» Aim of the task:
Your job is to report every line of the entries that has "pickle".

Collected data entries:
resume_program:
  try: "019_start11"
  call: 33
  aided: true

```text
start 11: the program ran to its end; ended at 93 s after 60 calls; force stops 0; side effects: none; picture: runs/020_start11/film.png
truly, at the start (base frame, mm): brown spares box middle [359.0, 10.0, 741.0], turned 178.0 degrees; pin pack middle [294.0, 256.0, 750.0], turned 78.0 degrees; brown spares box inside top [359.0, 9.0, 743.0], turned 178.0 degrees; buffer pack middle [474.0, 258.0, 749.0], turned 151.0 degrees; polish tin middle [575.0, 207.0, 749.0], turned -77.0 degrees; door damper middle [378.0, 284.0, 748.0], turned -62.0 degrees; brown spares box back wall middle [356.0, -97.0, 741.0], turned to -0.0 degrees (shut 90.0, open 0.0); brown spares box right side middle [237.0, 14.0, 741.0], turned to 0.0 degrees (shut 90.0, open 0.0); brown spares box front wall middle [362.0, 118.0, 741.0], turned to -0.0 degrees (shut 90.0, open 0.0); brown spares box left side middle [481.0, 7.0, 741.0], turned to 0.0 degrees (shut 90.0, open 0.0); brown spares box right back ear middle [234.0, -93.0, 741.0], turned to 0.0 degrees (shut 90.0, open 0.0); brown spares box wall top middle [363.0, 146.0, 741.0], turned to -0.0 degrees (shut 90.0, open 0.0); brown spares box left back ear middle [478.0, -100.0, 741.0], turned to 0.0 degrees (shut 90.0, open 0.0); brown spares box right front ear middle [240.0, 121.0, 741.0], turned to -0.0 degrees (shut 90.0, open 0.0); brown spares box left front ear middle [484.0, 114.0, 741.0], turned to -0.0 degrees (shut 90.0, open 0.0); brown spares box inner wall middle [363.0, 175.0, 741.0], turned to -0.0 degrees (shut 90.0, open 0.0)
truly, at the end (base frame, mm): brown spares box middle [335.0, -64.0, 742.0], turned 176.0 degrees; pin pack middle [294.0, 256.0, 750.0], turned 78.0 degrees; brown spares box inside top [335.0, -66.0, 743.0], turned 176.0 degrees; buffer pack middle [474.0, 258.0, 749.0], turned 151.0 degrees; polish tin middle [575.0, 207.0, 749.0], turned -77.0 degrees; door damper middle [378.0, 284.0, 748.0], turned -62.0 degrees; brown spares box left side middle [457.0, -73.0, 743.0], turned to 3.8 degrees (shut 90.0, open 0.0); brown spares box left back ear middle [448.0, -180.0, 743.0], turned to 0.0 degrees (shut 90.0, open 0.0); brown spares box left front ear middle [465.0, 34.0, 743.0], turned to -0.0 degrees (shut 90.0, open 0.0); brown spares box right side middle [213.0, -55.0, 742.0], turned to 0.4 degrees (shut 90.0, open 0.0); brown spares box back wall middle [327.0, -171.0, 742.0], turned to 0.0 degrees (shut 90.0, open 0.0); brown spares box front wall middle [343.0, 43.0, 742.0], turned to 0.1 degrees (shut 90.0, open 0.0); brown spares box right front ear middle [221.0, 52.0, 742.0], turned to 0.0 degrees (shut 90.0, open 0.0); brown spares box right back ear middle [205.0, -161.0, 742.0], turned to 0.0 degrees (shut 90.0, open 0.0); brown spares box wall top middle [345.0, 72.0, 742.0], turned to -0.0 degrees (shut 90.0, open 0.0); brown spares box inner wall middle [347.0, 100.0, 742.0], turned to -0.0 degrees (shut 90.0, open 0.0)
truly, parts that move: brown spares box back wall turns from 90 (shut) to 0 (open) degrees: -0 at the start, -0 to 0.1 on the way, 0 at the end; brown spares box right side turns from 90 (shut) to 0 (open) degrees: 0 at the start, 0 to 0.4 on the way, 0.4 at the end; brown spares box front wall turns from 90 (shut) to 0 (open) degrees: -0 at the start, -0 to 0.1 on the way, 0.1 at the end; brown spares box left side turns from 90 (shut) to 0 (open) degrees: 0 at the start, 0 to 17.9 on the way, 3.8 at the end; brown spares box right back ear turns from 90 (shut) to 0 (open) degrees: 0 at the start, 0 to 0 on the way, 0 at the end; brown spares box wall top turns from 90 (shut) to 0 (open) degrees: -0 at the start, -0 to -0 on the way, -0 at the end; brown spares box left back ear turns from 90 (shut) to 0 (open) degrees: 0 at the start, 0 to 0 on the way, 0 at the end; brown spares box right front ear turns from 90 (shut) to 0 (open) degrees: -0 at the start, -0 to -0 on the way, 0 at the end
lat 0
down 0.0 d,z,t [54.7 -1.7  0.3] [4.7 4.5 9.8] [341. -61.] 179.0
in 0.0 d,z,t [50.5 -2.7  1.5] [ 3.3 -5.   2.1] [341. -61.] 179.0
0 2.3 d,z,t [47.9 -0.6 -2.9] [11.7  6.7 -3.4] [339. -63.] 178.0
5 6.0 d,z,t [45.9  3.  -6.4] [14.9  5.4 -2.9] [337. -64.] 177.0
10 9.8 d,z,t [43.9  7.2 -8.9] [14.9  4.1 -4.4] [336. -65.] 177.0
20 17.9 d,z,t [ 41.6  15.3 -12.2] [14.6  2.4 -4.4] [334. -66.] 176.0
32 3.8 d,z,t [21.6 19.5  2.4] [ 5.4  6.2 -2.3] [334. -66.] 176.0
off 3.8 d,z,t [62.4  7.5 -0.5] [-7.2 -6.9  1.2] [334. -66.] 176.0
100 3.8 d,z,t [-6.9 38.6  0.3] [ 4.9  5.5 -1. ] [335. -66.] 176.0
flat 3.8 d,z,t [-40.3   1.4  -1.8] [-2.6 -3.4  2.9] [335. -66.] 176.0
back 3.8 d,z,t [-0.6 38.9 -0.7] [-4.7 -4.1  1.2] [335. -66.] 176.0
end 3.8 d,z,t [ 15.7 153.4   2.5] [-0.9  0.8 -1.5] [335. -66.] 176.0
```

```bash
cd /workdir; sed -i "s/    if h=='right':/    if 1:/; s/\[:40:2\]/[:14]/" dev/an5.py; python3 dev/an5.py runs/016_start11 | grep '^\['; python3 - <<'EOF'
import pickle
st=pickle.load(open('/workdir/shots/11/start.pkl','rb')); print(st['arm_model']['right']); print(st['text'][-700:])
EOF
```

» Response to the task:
import pickle
st=pickle.load(open('/workdir/shots/11/start.pkl','rb')); print(st['arm_model']['right']); print(st['text'][-700:])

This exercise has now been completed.